Na temporada seguinte, pelo Everton, Kanchelskis conseguiu rapidamente o status de “ídolo cult”. Foi, de fato, um ano abençoado para o russo, que marcou 16 vezes em 32 jogos, com direito a dois gols em uma vitória contra o Liverpool, por 2 a 1, e mais uma tripletta na carreira, desta vez diante do Sheffield United. Ao fim da campanha, Andrei foi convocado para disputar a segunda Eurocopa da carreira – em 1992, havia sido titular da seleção da Comunidade dos Estados Independentes, que representou a dissolvida União Soviética no torneio. O ponta voltara a atuar pela Rússia já em 1994, após a demissão de Sadyrin, e fez uma boa Euro, apesar da queda dos vermelhos na fase de grupos. Na Itália, aliás, é lembrado por ter dado trabalho a Paolo Maldini na vitória dos azzurri por 2 a 1.

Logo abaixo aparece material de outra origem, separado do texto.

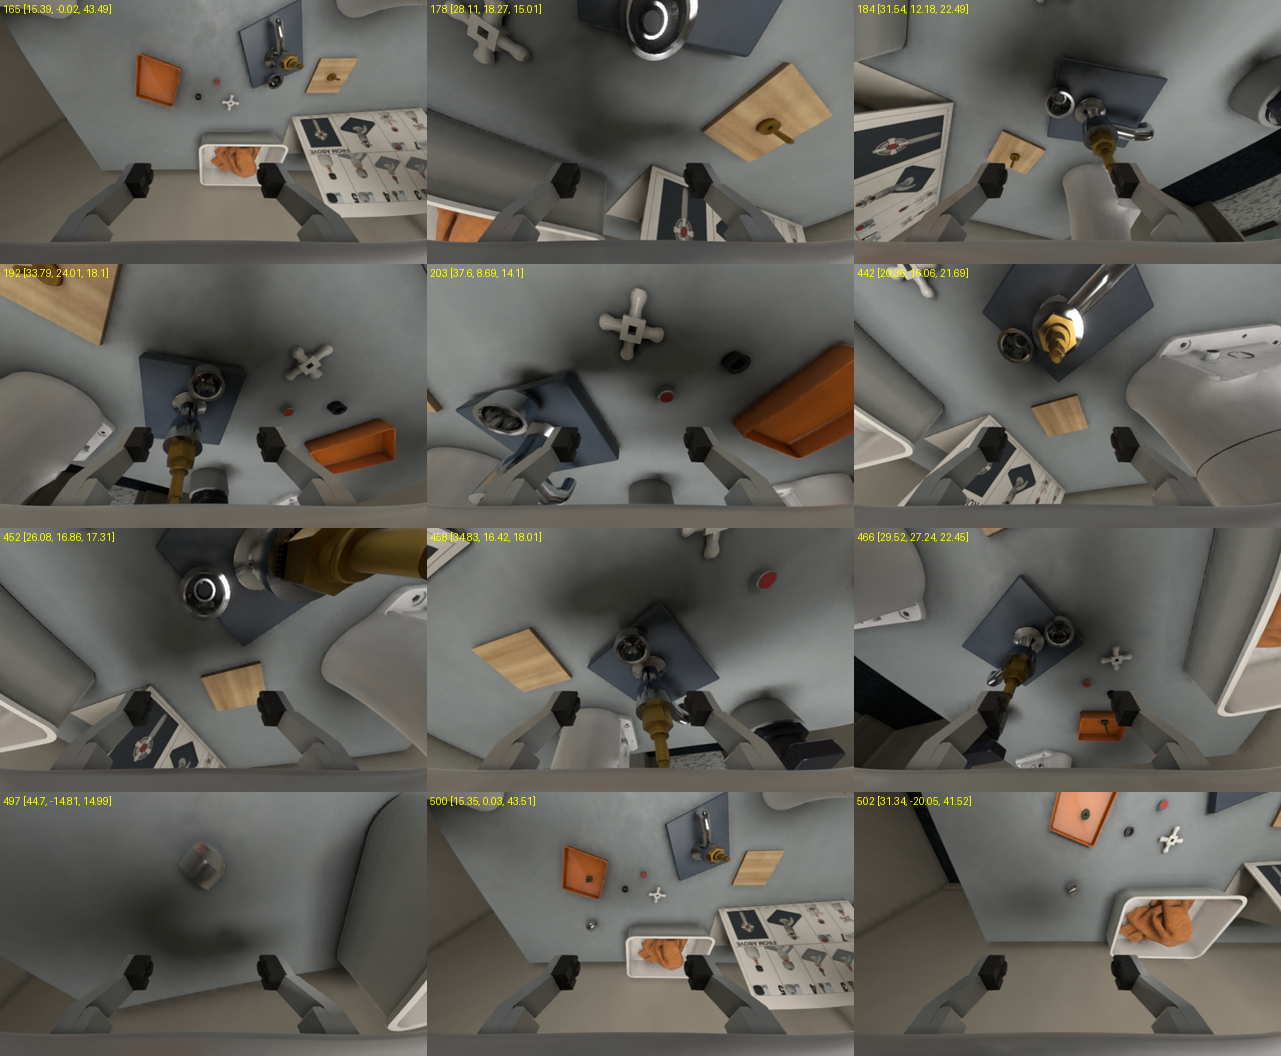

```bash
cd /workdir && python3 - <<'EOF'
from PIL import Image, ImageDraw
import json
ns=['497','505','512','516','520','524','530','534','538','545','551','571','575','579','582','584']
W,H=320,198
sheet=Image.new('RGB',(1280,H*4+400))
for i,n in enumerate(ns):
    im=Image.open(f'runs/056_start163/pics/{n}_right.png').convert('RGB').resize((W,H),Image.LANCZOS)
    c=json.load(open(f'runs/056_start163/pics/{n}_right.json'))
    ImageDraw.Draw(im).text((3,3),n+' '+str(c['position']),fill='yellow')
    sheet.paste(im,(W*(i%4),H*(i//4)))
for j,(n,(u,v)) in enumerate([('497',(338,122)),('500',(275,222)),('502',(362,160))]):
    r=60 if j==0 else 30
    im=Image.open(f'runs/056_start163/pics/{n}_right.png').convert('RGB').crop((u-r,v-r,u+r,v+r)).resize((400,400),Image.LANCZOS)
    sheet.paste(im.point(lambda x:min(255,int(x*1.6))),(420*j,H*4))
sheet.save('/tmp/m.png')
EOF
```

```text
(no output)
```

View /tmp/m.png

A fase iluminada, entretanto, durou somente uma temporada. Na seguinte, em 1996-97, o camisa 7 não conseguiu repetir nem de longe o desempenho inicial, balançando as redes em apenas quatro oportunidades — em 20 jogos na Premier League, durante a primeira metade do torneio. Dessa forma, assim como no Manchester United, sua saída se deu de maneira conturbada.
Mal colocado na tabela do Campeonato Inglês de 1996-97 (após ser o 6º melhor na edição anterior), o Everton enfrentava dificuldades financeiras e por isso precisou se desfazer do atacante antes mesmo do fim da campanha. Uma história, todavia, que tem contornos e hipóteses diferentes. Muitos dizem que Kanchelskis, na verdade, já estava sendo sondado pelo futebol italiano há algum tempo e, dessa forma, já estava “cavando” sua ida à Serie A.
No entanto, o próprio Andrei nega que tenha perdido o foco nos Toffees e ainda ressalta que seu desejo era ter ficado na Inglaterra, local onde sua família e filhos já estavam adaptados há alguns anos — desde seu início de trajetória ainda no United. Seja qual fosse sua vontade, fato é que o russo deixou o Everton na janela de transferências de inverno, em janeiro de 1997, para se aventurar na Toscana.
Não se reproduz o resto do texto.